Wednesday, June 23, 2021

Regarding the California Drought: "Don't even think about stealing Columbia River water, L.A."

Letters to the Editor, Los Angeles Times, June 21, 2021.

Via Yahoo Finance:

To the editor: Lord help us in the Pacific Northwest if people in Los Angeles think like one of your letter writers who favors solving the drought by diverting water from the Columbia River through some sort of pipeline to Southern California. This idea is absurd on its face.

More importantly, the Columbia River, mighty as it once was, has been dammed beyond recognition and is also affected by climate change. Longtime native Oregonians recognize the dramatically receding flow of the river, the many exposed sandbars, the dead fish and the mile-long walk to reach the water in the Portland area.

There are innumerable cities, towns and communities that depend on the Columbia River for their livelihood and electricity. Portland is a "deep water" port some 100 miles up river from the mouth and the Pacific Ocean. Tens of thousands of cars, trucks and other vehicles arrive here from Asia via the Columbia.

California needs to drastically start conserving more and generating new ideas for quenching the thirst of its almost 40 million people.
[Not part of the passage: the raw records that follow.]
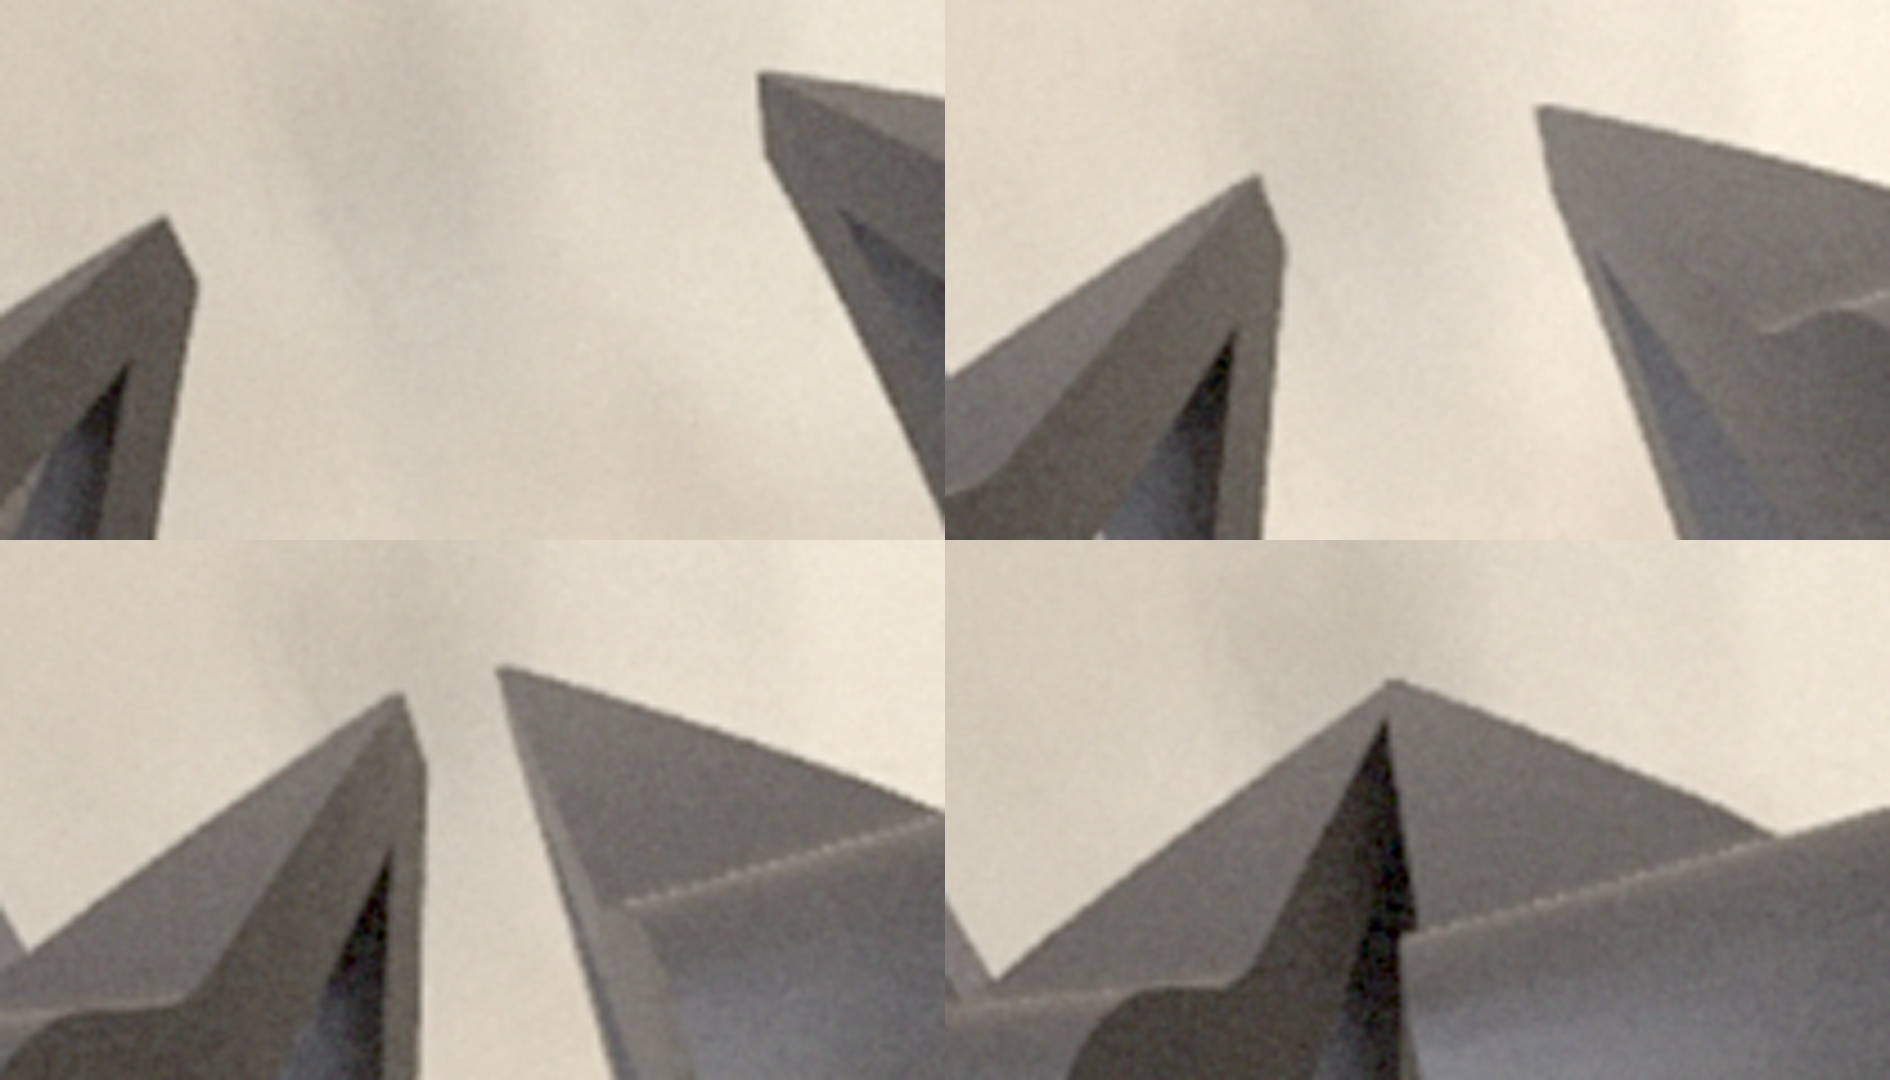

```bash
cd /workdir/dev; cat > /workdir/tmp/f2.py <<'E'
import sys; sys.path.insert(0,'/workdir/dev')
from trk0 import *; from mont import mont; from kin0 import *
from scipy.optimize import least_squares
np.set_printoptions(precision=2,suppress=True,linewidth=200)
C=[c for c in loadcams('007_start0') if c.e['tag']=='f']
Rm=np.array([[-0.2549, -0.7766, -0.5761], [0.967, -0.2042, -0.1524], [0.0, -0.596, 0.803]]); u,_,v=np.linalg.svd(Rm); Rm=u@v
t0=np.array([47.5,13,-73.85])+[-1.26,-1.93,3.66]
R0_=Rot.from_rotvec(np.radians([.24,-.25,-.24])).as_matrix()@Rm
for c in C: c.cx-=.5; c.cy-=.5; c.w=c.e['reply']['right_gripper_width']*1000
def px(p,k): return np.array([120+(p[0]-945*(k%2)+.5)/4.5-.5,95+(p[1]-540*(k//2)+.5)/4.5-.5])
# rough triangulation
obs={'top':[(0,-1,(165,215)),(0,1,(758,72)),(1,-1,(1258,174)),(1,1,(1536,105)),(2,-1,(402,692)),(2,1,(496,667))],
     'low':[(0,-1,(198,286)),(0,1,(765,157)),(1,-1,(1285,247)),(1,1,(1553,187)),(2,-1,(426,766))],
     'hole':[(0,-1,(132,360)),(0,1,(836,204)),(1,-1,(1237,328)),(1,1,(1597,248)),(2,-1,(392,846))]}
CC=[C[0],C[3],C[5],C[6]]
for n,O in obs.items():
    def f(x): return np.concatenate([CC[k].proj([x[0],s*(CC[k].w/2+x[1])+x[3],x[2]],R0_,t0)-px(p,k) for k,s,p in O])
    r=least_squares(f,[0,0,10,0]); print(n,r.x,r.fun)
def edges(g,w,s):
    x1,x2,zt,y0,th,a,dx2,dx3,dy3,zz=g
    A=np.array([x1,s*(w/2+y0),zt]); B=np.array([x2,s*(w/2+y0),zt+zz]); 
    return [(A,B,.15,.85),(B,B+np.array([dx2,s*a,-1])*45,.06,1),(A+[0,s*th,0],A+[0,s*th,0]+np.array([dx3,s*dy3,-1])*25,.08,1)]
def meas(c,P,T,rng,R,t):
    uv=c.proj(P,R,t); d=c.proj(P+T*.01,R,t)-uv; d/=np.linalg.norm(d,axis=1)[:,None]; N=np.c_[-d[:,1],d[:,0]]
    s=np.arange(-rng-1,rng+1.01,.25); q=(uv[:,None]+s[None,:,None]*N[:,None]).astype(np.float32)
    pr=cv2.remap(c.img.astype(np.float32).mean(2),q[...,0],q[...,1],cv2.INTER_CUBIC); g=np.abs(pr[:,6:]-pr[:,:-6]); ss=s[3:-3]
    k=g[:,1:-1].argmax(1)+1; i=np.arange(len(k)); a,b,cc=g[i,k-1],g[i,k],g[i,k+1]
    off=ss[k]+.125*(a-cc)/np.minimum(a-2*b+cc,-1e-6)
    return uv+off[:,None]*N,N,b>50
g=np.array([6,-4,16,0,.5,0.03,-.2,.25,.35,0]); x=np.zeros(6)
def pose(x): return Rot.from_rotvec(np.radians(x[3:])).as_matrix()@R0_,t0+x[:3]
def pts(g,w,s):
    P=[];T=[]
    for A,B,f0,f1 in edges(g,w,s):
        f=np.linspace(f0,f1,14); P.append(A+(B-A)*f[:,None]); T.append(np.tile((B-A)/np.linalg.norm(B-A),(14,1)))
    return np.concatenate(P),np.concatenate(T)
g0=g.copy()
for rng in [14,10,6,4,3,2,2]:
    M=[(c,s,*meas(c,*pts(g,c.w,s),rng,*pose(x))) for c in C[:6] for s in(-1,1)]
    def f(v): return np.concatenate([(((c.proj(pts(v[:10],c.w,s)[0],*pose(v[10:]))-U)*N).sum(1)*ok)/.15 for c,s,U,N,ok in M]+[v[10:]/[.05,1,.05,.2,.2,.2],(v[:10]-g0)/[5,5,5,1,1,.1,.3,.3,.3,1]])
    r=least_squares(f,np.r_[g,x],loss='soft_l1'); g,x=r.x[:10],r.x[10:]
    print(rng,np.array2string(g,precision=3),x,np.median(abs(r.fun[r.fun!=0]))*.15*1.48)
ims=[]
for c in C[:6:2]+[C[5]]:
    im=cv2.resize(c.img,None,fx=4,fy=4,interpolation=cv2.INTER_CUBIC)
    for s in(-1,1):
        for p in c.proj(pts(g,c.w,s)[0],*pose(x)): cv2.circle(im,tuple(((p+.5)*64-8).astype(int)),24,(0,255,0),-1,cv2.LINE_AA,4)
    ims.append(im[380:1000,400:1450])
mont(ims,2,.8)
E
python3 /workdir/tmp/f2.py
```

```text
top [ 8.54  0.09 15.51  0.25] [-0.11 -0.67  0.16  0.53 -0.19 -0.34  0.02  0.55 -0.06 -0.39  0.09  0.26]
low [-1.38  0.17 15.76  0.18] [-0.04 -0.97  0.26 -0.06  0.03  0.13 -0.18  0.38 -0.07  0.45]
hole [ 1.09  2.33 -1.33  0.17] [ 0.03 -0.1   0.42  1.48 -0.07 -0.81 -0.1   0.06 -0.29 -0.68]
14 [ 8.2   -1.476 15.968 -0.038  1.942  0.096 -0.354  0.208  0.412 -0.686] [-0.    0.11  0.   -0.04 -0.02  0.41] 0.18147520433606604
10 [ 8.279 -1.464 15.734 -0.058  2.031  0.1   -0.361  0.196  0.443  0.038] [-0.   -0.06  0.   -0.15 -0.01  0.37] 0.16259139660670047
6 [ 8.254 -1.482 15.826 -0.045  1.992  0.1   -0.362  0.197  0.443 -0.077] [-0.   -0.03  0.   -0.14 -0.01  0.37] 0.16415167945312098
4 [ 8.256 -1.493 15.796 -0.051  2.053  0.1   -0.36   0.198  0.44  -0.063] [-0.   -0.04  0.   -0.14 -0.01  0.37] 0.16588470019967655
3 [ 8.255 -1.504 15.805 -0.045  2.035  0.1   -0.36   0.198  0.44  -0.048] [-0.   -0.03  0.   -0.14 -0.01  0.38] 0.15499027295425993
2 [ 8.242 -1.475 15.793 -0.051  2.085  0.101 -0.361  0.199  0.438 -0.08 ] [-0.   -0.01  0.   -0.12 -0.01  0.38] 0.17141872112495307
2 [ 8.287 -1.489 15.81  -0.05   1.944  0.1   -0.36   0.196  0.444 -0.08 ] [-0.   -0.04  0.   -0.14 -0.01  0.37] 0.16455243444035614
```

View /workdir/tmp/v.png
The Columbia River and its tributaries are already tapped to the maximum to meet the needs of the region and much of the rest of the western U.S.

Roger Baron, Portland, Ore.

*****

To the editor: One letter writer thinks William Mulholland was a visionary because he built the aqueduct from the Owens Valley to Los Angeles more than 100 years ago.

Before then, the Owens Valley was an agricultural paradise. Then Mulholland stole its water and turned it into a dust bowl. You can see for yourself driving up Highway 395....

....MORE

Ah yes, Mr. Mulholland. We should maybe do a post on "Chinatown" and the California Water Wars.

If interested see also last week's mini-rant on California and the ongoing drought:  

Agricultural Commodities: Whither the Weather

And our disagreement with the premise of "Why Wall Street investors’ trading California water futures is nothing to fear – and unlikely to work anyway":

I don't know. Anything that normalizes the commodification of water, that, rather than exalting it as a giver of life (and one of the weirdest compounds in the universe) reduces it to just another thing to trade, brings us closer to the day when pure power politics forces the U.S. to drain the Great Lakes just to keep Phoenix and Las Vegas and Los Angeles going.

Or something....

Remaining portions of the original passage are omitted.